Then there’s the Identity Crisis-like failure of the narrative. The problem with Identity Crisis was that the mind-wiping was completely unrelated to Sue Dibny’s murder. The mind-wiping should have somehow caused Sue’s death -- for example, Doctor Light murdering Sue in revenge, or some villains brainwashing Jean to get back at the heroes for what they did to Doctor Light.
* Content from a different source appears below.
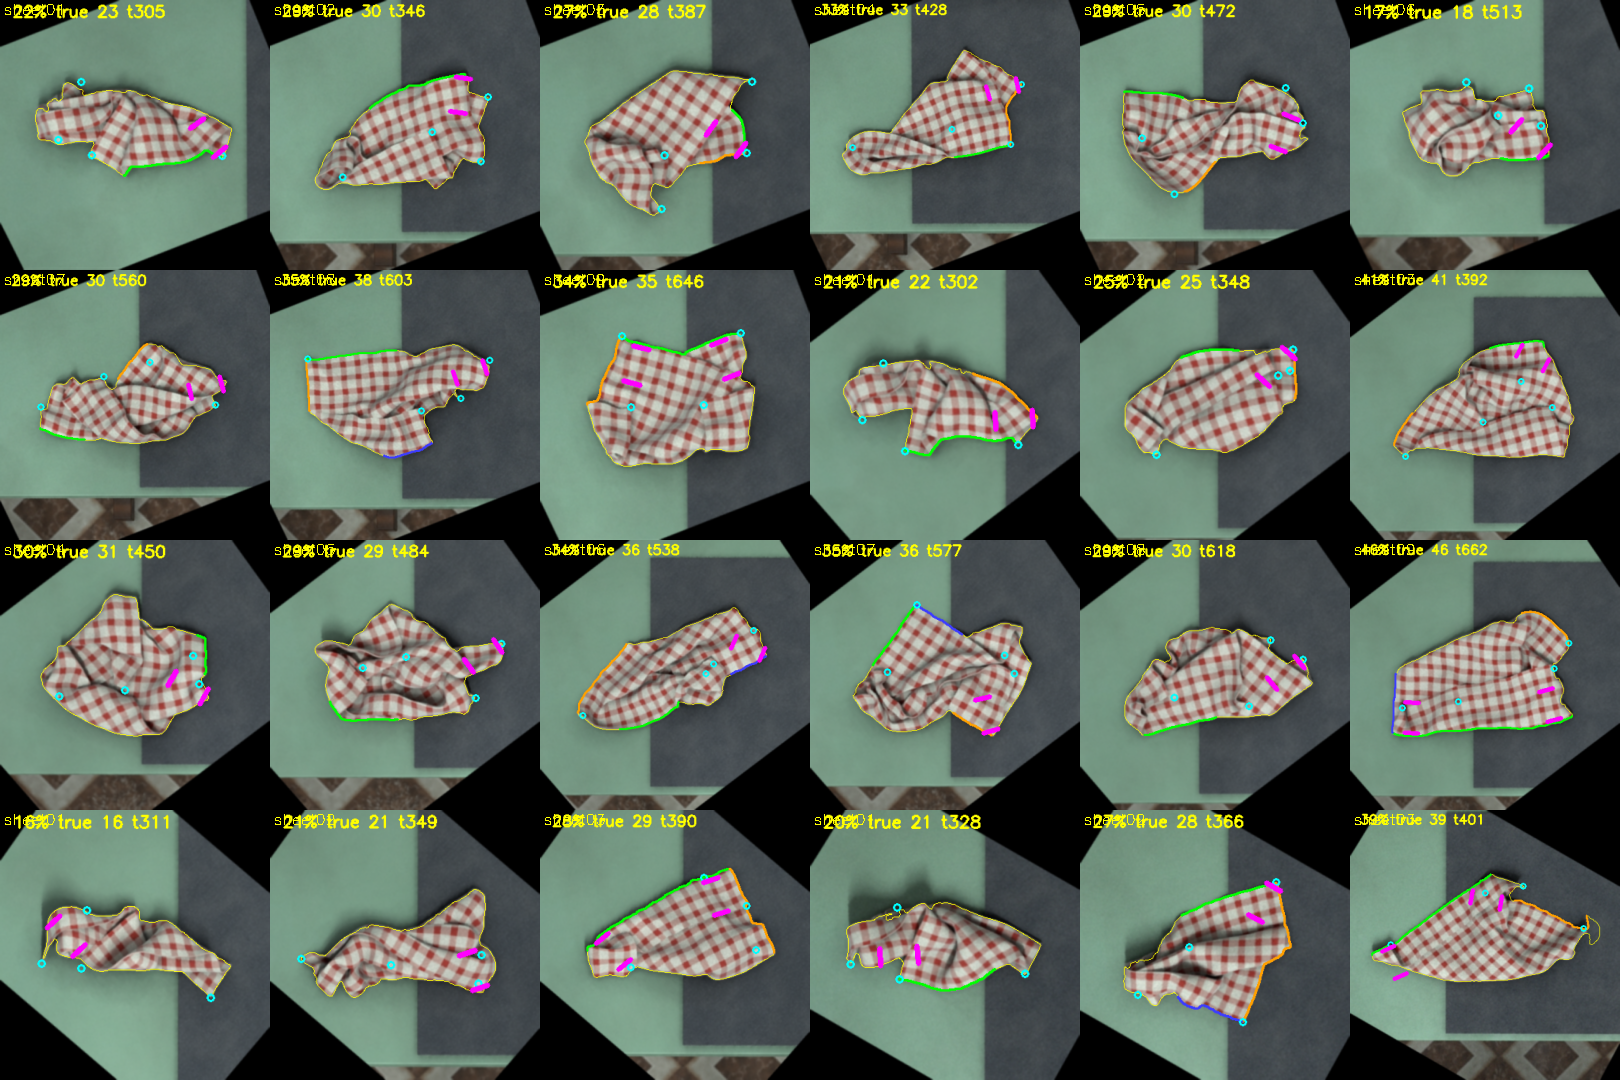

There’s a similar problem here. In 258, Doom kidnapped and restored Terrax’s power to set him against the Fantastic Four. In 260, Doom confronts Terrax -- and Terrax turns the power cosmic on Doom to… fuse his armour. No, he doesn’t use the power cosmic to incinerate Doom, as he should have -- he fuses his armour. Great. Doom ends up dying later in the story (sort of) because he couldn’t get out the way of Terrax -- but it’s just not the same. If Doom’s to die as collateral damage, well -- Byrne should have just had Doom walk over a manhole and been done with it.

A premise creates an expectation -- in this case, that Doom would face a serious consequence for unleashing Terrax’s evil. Having Terrax only fuse Doom’s armour isn’t enough.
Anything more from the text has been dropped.